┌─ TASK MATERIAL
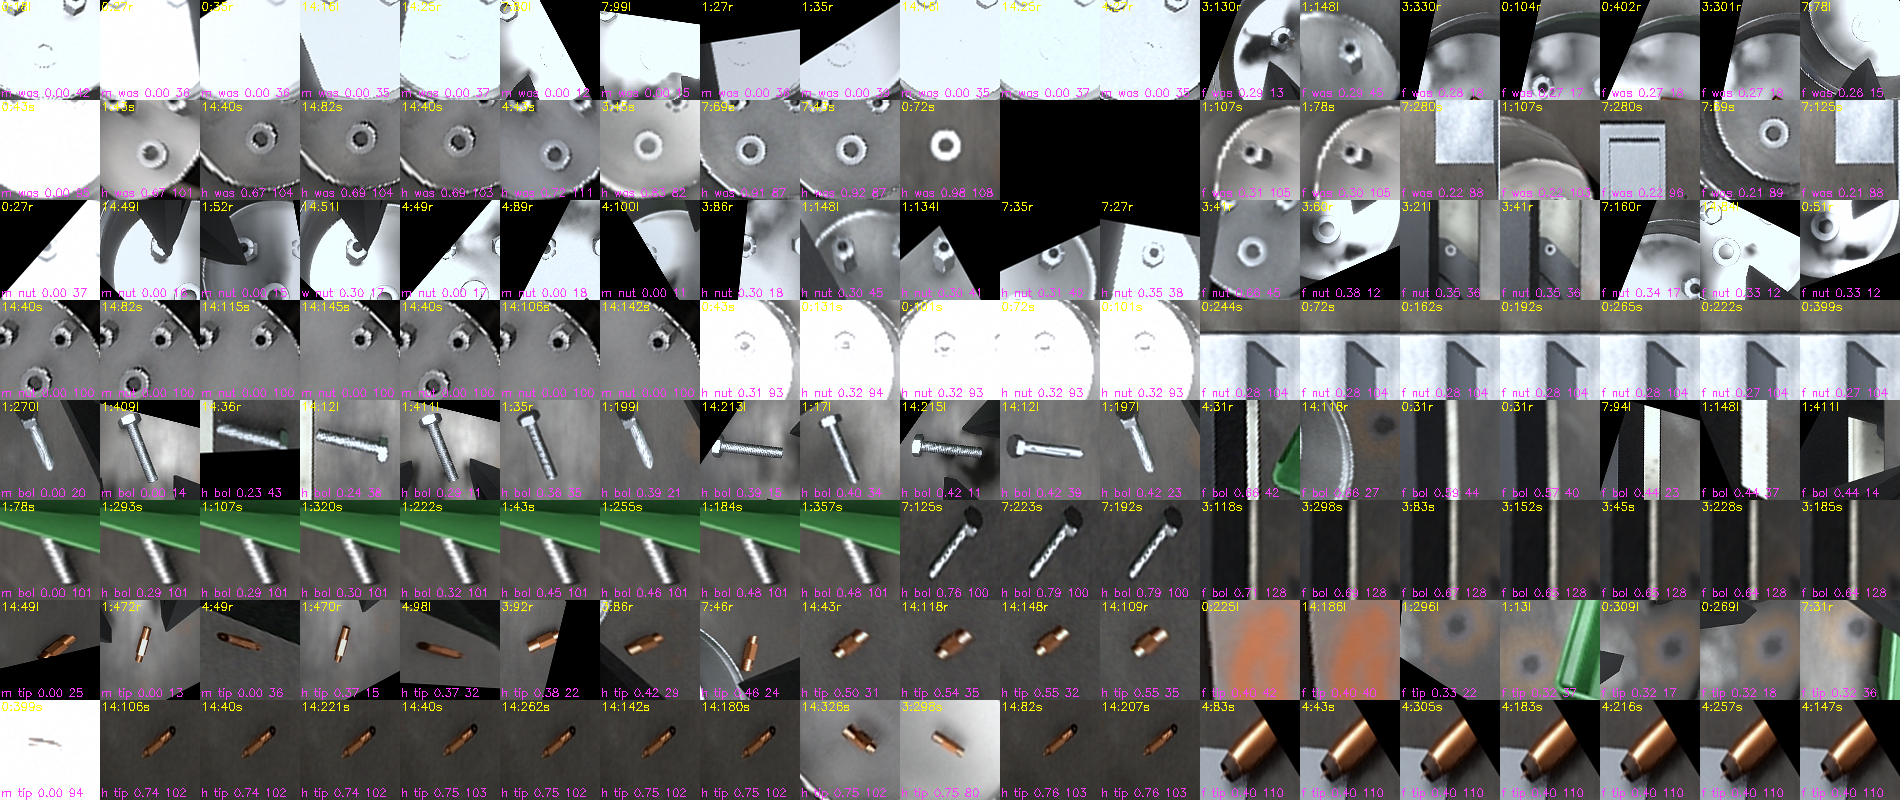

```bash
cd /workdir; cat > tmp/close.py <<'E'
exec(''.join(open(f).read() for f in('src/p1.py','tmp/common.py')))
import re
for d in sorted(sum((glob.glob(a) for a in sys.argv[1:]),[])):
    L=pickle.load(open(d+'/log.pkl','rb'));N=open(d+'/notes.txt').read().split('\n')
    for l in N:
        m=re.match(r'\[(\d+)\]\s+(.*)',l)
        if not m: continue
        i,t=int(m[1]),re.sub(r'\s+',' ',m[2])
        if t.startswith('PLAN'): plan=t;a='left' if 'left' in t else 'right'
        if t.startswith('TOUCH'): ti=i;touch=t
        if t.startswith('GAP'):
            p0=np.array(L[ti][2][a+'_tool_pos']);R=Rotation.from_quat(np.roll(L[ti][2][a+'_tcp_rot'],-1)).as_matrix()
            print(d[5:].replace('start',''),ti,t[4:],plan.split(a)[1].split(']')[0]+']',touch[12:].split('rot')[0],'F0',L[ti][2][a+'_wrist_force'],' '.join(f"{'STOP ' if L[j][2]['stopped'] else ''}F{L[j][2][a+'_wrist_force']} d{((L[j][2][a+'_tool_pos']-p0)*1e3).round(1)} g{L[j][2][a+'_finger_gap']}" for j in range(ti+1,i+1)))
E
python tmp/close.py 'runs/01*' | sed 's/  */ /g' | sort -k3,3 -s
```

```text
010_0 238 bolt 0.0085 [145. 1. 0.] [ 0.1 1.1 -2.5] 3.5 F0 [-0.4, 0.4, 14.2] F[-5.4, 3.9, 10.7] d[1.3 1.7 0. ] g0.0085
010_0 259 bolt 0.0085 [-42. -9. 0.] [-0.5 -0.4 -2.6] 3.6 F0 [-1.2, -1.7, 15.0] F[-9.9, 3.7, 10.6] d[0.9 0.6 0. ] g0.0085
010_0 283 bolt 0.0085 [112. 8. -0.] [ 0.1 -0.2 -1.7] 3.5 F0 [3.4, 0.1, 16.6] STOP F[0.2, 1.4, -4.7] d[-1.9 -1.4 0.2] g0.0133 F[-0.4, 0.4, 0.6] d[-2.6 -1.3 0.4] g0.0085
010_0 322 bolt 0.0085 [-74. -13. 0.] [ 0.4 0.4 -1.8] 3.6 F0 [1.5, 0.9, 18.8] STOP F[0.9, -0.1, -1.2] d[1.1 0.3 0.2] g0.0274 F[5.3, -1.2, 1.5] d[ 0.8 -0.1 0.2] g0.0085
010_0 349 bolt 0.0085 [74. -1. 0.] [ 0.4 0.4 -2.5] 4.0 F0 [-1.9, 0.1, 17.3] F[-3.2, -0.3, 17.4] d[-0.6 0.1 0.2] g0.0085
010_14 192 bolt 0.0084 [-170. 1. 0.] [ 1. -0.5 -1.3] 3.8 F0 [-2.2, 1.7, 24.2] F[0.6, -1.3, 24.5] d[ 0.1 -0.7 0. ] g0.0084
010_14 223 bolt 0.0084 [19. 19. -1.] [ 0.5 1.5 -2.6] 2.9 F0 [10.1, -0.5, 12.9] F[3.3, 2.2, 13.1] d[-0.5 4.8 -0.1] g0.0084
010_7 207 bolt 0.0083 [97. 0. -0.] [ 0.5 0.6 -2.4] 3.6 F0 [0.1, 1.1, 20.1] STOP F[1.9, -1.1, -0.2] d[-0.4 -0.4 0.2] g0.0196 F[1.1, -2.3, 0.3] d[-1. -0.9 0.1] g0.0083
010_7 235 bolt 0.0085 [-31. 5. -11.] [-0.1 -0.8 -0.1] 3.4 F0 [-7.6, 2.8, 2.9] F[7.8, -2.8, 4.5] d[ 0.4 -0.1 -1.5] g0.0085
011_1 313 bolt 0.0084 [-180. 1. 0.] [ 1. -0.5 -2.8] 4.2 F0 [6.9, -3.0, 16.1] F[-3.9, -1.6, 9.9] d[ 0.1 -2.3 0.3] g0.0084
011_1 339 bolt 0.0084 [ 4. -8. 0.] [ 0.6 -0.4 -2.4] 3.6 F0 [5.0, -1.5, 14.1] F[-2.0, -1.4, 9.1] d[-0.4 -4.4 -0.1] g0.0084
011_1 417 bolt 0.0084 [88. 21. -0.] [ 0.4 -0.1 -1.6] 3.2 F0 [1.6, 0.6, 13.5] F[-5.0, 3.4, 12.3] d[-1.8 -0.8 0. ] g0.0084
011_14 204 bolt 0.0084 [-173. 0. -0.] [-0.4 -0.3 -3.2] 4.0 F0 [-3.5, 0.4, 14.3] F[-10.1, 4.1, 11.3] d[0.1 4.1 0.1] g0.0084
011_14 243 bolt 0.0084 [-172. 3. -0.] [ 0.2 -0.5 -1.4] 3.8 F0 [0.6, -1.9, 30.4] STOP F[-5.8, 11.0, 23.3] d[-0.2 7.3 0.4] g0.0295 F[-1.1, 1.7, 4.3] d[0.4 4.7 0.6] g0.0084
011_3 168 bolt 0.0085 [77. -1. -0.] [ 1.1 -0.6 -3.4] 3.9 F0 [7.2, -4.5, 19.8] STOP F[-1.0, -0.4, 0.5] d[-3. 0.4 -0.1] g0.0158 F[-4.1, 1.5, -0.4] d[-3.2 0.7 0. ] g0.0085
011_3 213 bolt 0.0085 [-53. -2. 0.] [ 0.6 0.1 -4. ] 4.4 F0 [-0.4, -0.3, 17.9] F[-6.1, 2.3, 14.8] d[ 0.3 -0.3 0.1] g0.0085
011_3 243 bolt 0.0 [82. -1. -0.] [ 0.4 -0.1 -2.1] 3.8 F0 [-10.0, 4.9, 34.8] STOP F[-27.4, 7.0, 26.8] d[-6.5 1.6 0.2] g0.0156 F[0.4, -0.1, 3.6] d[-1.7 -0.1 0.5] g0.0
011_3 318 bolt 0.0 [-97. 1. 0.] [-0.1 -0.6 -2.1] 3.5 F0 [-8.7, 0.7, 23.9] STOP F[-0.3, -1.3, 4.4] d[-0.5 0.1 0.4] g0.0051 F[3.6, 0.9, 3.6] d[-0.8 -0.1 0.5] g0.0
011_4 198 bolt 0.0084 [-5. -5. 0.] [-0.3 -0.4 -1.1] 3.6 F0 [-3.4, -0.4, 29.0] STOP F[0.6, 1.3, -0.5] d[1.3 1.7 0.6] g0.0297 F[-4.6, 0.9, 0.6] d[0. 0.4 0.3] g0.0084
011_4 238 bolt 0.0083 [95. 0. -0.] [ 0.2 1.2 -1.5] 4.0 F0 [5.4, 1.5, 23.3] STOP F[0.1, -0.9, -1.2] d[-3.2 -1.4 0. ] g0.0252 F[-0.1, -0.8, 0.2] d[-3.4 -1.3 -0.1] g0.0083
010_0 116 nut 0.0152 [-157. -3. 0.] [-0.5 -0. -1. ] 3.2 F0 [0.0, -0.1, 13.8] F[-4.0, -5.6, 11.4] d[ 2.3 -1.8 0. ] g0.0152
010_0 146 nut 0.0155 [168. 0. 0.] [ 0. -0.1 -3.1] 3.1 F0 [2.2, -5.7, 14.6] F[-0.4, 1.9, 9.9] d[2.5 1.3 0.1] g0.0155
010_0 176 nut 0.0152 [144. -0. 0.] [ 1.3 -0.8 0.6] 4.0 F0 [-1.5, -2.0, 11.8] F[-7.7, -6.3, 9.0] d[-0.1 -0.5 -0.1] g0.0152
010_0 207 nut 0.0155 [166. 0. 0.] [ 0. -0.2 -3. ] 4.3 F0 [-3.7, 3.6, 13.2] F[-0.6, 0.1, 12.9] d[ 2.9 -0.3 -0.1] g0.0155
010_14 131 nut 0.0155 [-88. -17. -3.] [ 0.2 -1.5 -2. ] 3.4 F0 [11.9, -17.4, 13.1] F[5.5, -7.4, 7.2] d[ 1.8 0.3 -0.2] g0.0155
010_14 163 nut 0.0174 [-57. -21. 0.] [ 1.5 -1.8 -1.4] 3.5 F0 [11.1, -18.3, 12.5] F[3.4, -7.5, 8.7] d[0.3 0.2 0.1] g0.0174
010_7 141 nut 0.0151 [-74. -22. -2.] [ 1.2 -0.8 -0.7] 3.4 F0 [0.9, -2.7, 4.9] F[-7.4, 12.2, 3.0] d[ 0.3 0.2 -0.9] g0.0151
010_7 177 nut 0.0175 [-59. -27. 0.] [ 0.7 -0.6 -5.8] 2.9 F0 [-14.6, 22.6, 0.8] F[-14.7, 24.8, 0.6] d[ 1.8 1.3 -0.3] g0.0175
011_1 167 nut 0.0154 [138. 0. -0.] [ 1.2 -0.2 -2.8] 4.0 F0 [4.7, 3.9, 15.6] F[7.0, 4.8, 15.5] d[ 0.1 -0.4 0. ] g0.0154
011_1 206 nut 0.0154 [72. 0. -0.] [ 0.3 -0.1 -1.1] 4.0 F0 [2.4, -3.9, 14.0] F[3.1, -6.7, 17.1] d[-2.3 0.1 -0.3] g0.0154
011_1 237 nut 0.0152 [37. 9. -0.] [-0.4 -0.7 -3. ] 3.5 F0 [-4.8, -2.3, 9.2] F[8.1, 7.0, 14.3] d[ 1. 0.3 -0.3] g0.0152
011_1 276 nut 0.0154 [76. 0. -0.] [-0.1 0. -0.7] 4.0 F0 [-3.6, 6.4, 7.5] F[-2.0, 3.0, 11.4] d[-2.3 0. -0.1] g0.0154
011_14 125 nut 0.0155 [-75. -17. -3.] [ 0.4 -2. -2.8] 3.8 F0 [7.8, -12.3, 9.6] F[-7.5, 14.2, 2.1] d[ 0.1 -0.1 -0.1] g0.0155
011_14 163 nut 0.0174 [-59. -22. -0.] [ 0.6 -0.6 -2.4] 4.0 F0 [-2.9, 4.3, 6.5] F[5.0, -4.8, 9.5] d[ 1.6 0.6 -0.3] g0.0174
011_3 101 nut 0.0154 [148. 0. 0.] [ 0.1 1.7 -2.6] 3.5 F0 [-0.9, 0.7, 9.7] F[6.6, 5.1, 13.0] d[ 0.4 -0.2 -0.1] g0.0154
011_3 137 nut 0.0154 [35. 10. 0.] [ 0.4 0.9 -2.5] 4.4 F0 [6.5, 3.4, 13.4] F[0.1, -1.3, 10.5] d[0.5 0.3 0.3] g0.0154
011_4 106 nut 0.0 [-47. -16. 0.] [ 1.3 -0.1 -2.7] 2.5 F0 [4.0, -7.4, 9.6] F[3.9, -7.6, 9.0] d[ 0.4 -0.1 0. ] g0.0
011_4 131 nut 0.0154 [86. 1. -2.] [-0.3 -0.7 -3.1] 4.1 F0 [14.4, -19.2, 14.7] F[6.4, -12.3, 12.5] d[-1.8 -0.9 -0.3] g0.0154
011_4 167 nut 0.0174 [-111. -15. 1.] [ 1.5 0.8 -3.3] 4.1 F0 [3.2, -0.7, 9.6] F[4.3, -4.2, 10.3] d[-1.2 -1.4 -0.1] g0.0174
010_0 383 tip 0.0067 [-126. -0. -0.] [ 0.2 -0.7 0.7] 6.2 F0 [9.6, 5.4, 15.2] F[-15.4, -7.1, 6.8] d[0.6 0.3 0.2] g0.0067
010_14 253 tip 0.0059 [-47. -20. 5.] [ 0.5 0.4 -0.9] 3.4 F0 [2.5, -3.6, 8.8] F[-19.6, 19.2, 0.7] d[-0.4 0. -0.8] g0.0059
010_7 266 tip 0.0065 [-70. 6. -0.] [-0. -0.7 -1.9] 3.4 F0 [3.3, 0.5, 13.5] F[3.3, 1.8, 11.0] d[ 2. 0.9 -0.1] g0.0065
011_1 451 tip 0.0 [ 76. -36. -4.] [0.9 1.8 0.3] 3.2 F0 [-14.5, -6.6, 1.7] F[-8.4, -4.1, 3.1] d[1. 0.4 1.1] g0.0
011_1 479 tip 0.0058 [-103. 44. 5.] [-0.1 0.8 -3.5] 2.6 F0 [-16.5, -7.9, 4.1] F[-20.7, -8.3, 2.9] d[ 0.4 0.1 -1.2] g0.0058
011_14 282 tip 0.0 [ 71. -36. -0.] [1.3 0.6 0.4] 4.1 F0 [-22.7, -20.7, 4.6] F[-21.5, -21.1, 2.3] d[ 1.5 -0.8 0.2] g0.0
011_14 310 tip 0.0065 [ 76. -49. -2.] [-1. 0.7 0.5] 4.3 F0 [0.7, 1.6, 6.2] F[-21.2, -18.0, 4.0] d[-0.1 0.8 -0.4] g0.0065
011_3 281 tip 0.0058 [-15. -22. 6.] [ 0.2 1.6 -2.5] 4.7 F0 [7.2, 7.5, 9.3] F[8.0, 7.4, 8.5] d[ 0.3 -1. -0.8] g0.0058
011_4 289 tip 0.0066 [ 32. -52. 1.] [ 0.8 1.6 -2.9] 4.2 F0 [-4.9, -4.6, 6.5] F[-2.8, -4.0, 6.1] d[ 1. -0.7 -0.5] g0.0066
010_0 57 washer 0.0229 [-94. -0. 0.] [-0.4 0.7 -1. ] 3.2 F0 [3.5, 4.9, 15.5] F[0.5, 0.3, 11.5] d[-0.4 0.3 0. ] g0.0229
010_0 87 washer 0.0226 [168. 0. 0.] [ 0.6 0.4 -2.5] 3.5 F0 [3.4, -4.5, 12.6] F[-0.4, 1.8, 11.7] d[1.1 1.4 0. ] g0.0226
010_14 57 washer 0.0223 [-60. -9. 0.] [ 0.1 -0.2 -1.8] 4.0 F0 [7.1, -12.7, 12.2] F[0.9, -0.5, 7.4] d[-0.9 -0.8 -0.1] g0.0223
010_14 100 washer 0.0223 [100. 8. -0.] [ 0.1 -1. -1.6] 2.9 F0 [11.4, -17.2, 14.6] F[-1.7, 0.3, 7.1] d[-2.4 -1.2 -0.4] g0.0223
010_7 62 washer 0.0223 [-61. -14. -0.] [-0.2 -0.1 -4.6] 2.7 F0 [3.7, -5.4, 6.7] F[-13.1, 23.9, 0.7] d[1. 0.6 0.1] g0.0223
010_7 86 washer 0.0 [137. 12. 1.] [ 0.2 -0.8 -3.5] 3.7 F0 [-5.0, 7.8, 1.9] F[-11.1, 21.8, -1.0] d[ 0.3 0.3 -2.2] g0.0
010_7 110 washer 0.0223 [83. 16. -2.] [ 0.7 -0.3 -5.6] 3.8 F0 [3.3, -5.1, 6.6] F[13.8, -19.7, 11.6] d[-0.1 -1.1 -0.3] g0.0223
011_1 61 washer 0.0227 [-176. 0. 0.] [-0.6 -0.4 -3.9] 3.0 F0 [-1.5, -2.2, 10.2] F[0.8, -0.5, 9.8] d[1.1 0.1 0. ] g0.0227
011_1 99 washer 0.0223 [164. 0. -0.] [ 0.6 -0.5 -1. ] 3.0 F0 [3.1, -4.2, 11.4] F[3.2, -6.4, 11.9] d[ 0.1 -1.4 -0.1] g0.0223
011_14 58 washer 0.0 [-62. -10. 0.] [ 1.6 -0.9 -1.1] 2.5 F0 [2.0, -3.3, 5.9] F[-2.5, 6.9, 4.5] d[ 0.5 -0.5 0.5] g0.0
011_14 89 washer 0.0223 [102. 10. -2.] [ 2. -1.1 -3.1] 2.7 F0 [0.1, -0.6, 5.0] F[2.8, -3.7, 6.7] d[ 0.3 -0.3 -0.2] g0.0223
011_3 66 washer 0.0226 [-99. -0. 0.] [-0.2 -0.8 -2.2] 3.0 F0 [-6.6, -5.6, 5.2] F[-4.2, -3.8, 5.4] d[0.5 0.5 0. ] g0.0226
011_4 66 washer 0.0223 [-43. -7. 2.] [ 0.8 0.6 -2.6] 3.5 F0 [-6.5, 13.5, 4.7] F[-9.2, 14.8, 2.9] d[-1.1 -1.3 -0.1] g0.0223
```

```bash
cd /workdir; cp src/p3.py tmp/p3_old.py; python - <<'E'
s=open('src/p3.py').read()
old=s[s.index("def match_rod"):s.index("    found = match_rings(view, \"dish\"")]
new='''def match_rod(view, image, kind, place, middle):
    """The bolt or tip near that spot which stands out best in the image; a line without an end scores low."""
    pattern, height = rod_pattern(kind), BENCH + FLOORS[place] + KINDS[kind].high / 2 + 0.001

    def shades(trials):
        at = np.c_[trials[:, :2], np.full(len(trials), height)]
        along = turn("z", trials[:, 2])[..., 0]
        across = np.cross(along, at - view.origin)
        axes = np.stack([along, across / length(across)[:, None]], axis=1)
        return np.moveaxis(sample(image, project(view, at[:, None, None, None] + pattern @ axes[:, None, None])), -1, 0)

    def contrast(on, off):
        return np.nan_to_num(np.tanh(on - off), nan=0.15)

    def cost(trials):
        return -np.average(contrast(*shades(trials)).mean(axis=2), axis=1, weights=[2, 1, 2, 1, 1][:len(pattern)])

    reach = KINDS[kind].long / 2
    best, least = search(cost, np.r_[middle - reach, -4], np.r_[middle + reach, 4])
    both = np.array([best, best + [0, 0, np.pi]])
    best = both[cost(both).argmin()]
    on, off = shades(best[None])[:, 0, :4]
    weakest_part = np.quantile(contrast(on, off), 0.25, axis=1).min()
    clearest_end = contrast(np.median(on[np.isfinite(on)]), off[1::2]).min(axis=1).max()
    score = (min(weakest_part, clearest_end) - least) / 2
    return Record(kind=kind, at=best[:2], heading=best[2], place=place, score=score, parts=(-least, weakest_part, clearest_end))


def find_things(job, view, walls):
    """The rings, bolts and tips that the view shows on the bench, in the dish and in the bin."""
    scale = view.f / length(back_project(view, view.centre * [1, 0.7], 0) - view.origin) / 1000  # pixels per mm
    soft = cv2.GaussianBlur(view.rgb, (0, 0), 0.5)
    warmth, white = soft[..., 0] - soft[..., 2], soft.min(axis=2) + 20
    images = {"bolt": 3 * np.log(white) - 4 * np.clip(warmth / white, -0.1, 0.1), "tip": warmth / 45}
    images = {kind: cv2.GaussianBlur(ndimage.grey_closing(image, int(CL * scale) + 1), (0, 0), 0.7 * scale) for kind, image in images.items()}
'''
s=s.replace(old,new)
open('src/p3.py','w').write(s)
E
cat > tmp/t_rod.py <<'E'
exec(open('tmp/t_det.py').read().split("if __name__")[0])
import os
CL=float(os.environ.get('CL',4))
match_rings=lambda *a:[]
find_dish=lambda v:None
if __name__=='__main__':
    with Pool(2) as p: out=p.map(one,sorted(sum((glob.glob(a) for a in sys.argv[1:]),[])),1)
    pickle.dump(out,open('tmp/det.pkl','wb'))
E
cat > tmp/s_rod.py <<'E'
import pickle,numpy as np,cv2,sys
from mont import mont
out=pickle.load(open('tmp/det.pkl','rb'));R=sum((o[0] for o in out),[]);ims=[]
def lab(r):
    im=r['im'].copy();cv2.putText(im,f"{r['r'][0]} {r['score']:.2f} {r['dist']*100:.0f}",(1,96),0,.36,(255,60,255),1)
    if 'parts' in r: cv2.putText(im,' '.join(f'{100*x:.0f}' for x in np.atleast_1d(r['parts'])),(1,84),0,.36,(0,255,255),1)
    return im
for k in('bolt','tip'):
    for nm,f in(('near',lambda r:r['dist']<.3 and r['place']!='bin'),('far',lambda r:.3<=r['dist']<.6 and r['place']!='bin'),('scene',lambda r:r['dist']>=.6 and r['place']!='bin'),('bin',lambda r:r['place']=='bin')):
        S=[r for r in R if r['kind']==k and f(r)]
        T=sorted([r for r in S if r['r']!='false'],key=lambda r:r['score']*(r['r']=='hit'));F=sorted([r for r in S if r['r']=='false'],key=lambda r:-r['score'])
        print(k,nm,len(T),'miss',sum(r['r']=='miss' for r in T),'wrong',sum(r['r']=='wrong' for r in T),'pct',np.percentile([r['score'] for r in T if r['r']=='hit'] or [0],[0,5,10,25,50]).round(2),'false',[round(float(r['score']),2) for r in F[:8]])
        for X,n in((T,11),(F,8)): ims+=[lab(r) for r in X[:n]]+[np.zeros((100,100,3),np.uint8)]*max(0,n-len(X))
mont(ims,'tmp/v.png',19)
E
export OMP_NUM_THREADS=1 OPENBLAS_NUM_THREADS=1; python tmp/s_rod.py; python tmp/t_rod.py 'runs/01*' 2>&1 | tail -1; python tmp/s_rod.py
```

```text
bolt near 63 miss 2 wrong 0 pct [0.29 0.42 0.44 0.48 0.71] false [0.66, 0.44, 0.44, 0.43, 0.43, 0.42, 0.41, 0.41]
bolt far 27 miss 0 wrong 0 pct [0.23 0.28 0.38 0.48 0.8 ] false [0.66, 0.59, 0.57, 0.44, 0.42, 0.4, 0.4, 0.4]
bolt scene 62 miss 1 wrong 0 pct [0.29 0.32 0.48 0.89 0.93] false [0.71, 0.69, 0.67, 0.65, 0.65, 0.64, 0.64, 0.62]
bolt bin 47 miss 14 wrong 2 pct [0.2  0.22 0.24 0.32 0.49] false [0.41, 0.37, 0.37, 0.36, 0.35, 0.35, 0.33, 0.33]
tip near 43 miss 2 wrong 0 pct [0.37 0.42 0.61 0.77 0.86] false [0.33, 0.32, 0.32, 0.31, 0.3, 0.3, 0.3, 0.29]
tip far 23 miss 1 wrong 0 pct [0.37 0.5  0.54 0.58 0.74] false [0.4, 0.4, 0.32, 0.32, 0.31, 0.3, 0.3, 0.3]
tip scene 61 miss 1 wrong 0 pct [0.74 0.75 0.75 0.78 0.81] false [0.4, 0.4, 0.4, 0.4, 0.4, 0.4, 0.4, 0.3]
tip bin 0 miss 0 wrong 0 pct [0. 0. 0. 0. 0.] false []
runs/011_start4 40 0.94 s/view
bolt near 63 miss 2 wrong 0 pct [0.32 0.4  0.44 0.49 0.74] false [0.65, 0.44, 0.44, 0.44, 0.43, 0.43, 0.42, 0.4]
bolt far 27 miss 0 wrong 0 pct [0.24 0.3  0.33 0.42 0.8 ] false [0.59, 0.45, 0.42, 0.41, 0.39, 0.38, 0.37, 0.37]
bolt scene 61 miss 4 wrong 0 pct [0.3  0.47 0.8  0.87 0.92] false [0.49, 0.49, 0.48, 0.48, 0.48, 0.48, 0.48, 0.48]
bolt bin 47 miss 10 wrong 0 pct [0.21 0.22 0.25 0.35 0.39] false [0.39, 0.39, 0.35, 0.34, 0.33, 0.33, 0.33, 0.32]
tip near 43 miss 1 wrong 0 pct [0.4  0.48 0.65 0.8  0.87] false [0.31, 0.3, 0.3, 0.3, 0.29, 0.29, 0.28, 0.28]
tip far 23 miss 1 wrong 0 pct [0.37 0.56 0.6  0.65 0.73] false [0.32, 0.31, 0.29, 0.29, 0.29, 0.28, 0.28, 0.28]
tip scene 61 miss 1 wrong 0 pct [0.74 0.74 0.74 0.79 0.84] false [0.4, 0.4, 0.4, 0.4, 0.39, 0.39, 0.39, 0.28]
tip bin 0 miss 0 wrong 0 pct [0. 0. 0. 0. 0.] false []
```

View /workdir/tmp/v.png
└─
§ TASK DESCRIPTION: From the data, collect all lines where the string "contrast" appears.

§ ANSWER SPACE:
    def contrast(on, off):
        return -np.average(contrast(*shades(trials)).mean(axis=2), axis=1, weights=[2, 1, 2, 1, 1][:len(pattern)])
    weakest_part = np.quantile(contrast(on, off), 0.25, axis=1).min()
    clearest_end = contrast(np.median(on[np.isfinite(on)]), off[1::2]).min(axis=1).max()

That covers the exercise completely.